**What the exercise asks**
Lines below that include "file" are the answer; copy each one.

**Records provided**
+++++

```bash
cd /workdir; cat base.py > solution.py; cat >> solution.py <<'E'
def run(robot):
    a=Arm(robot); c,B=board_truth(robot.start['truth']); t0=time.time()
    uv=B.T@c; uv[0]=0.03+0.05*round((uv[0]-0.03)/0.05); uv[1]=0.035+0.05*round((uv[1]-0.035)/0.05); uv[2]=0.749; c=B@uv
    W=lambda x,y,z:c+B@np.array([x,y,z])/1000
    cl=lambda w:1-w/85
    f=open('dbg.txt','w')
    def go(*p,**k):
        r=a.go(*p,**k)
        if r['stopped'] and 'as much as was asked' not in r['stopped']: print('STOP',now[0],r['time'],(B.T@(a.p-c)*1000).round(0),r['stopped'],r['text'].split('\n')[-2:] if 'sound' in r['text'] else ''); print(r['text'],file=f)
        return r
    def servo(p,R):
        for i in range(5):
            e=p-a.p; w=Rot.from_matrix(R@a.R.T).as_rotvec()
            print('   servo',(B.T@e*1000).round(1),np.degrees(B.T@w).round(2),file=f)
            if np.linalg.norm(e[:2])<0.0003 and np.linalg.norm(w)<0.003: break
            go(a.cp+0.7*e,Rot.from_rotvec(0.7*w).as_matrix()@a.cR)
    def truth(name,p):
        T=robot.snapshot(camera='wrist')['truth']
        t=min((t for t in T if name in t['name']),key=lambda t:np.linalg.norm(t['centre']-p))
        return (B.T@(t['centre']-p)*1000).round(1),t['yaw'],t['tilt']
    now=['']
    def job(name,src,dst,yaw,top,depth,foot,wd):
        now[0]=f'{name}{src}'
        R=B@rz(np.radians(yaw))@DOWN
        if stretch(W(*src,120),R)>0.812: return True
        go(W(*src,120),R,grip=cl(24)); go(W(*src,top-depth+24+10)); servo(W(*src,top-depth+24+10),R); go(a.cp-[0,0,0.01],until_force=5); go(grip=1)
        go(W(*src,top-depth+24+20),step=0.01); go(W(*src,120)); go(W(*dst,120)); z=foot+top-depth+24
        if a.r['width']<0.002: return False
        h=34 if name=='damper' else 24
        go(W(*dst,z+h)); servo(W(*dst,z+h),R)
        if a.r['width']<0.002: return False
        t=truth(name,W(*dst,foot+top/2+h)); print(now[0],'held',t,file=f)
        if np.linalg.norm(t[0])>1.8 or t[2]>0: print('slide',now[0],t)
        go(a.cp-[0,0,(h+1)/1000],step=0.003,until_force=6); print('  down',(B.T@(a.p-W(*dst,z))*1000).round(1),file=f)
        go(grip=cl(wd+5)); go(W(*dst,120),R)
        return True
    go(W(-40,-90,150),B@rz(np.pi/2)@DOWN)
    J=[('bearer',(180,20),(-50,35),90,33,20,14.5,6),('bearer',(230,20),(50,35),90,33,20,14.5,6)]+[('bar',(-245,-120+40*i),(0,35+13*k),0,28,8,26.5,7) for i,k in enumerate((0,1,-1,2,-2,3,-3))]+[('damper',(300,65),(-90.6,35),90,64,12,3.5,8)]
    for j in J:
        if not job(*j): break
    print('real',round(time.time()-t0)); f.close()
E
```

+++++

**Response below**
        if r['stopped'] and 'as much as was asked' not in r['stopped']: print('STOP',now[0],r['time'],(B.T@(a.p-c)*1000).round(0),r['stopped'],r['text'].split('\n')[-2:] if 'sound' in r['text'] else ''); print(r['text'],file=f)
            print('   servo',(B.T@e*1000).round(1),np.degrees(B.T@w).round(2),file=f)
        t=truth(name,W(*dst,foot+top/2+h)); print(now[0],'held',t,file=f)
        go(a.cp-[0,0,(h+1)/1000],step=0.003,until_force=6); print('  down',(B.T@(a.p-W(*dst,z))*1000).round(1),file=f)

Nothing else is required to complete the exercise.